The National Marine Fisheries Service is considering listing the oceanic white-tip shark as threatened or endangered in the wake of population declines in the Western and Central Pacific, including Hawaii waters.
Comments from the public are being accepted through March 14.
The oceanic white-tip shark was at one time among the most common sharks, but the population has decreased significantly, according to the nonprofit group Defenders of Wildlife, which filed the petition for protected species designation Sept. 21.
The group attributes the decline to commercial fishing — including the demands of the shark fin trade.

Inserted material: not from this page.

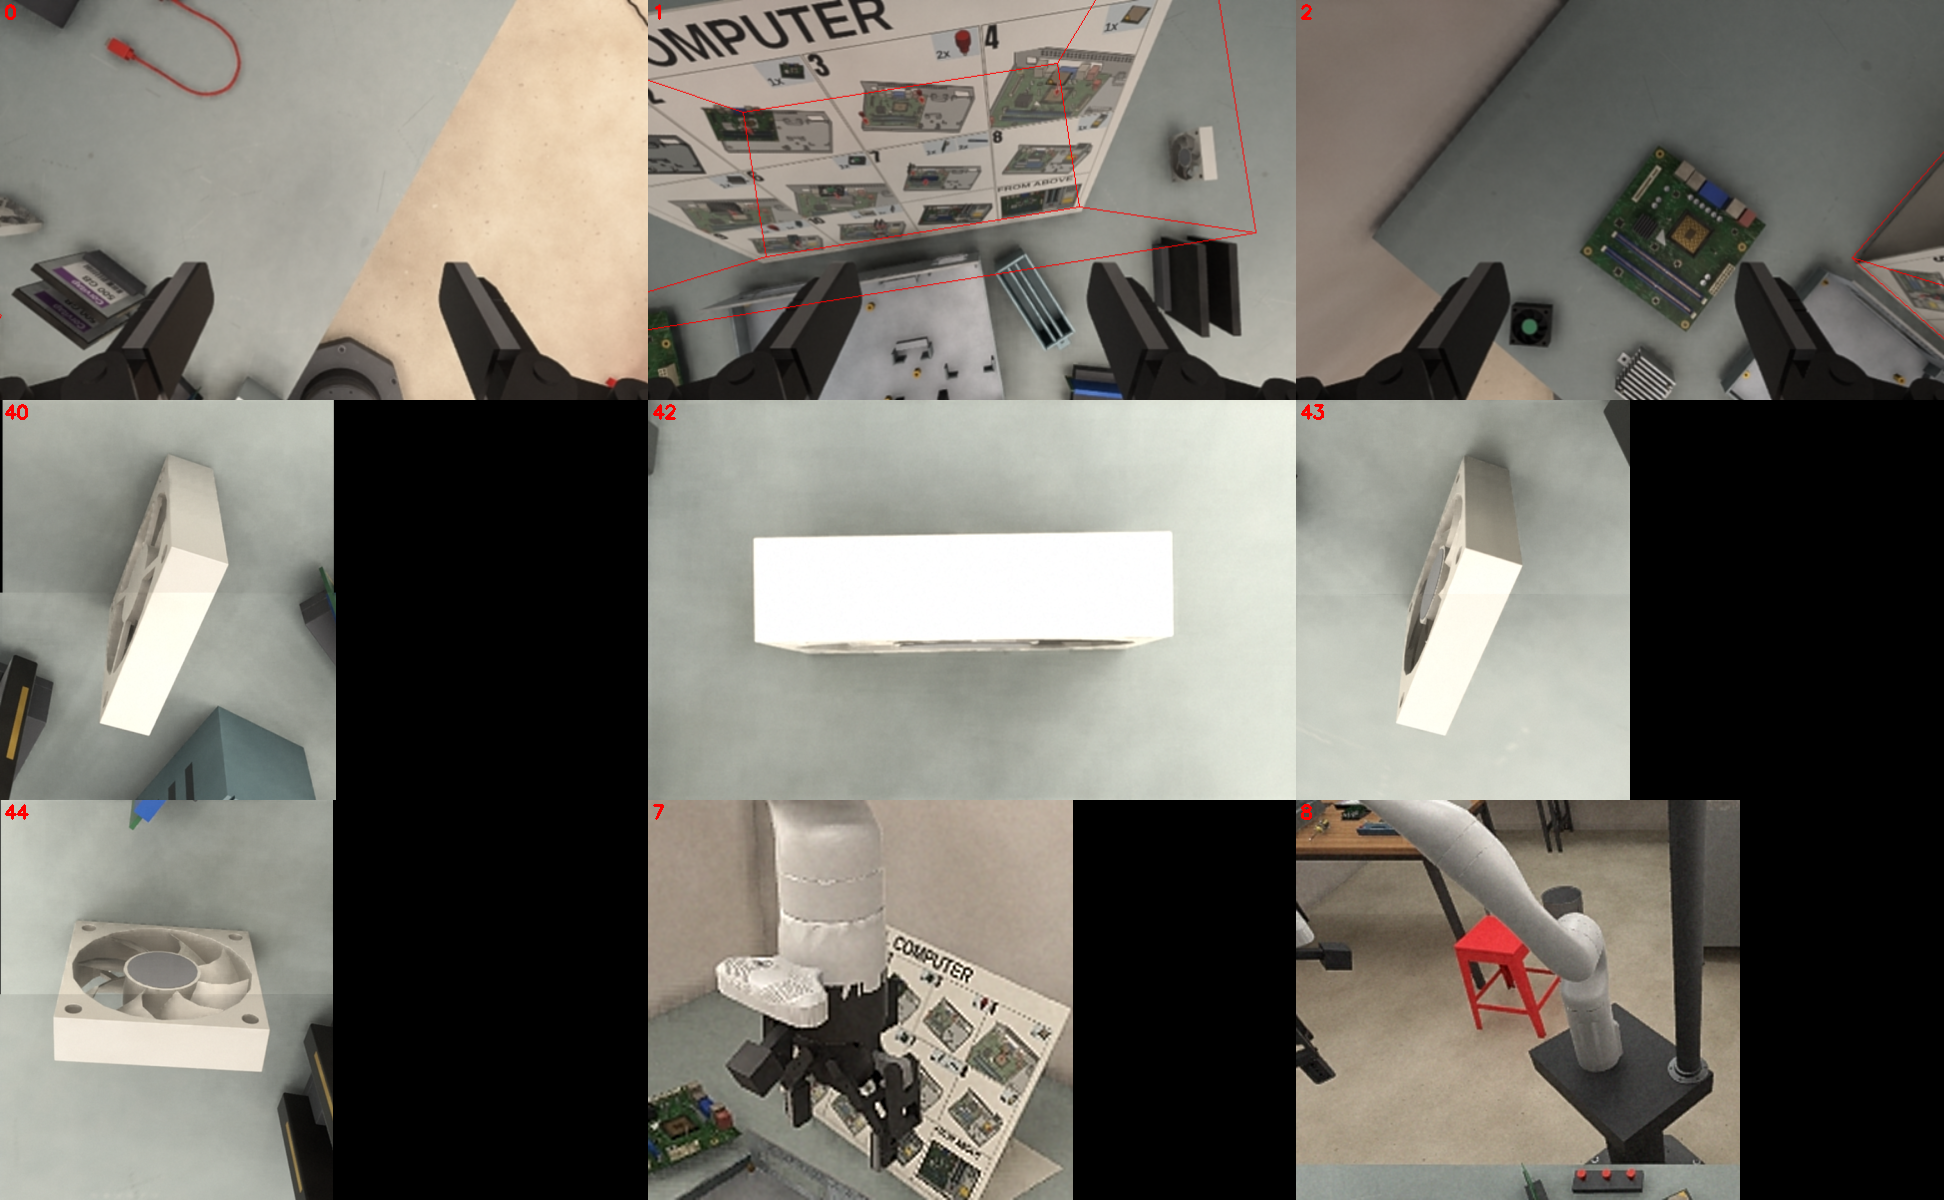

“What we’re doing is we’re killing them before they can reproduce,” Jay Tutchton, senior staff attorney for Washington, D.C.-based Defenders of Wildlife, said by telephone. “That’s just incredibly shortsighted.”
Tutchton said the oceanic white-tip sharks do not breed fast enough to compensate for vast overfishing of the species — a decline of more than 90 percent in the last 15 years.
The Western and Central Pacific Fisheries Commission said its initial assessment of the species, in August 2012, concluded that overfishing has been occurring. The commission said spawning has decreased and the mortality of the oceanic white-tip has increased.
“The greatest impact on the stock is attributed to catch from the longline fishery, with lesser impacts from target online activities and purse seining,” the commission said in its report.
The oceanic white-tip shark, not to be confused with white-tip reef sharks, is regarded as a desirable species because its fins are used to make soup and medicine.
Shark finning and the sale or distribution of shark fins has been banned in Hawaii waters since 2000, and about nine other states have similar laws, according to the Shark Stewards organization’s website.
The National Marine Fisheries Service, an agency under the National Oceanic and Atmospheric Administration, said it does not have a global estimate on the number of oceanic white-tip sharks, scientifically known as Carchahinus longimanus. But according to one study, there are an estimated 200,000 in the Western and Central Pacific, and the numbers are dwindling.
NOAA Fisheries spokeswoman Chelsey Young said a number of regional studies suggest oceanic white-tips have experienced declines wherever they are found.
“However, we are still in the very beginning stages of collecting information regarding abundance trends of the species,” she said.
Hawaii resident Sean Martin, who owns longline fishing boats, said based on what he’s heard, his fishing people don’t have much interaction with oceanic white-tip sharks.
“It’s not a common event,” Martin said.
The public comments are the first step in a review process expected to take about two years. Comments on the proposal may be lodged at www.regulations.gov/#!docket
Detail;D=NOAA-NMFS-2015-0152 or mailed to the Office of Protected Resources, NMFS, 1315 East-West Highway, Silver Spring, MD 20910.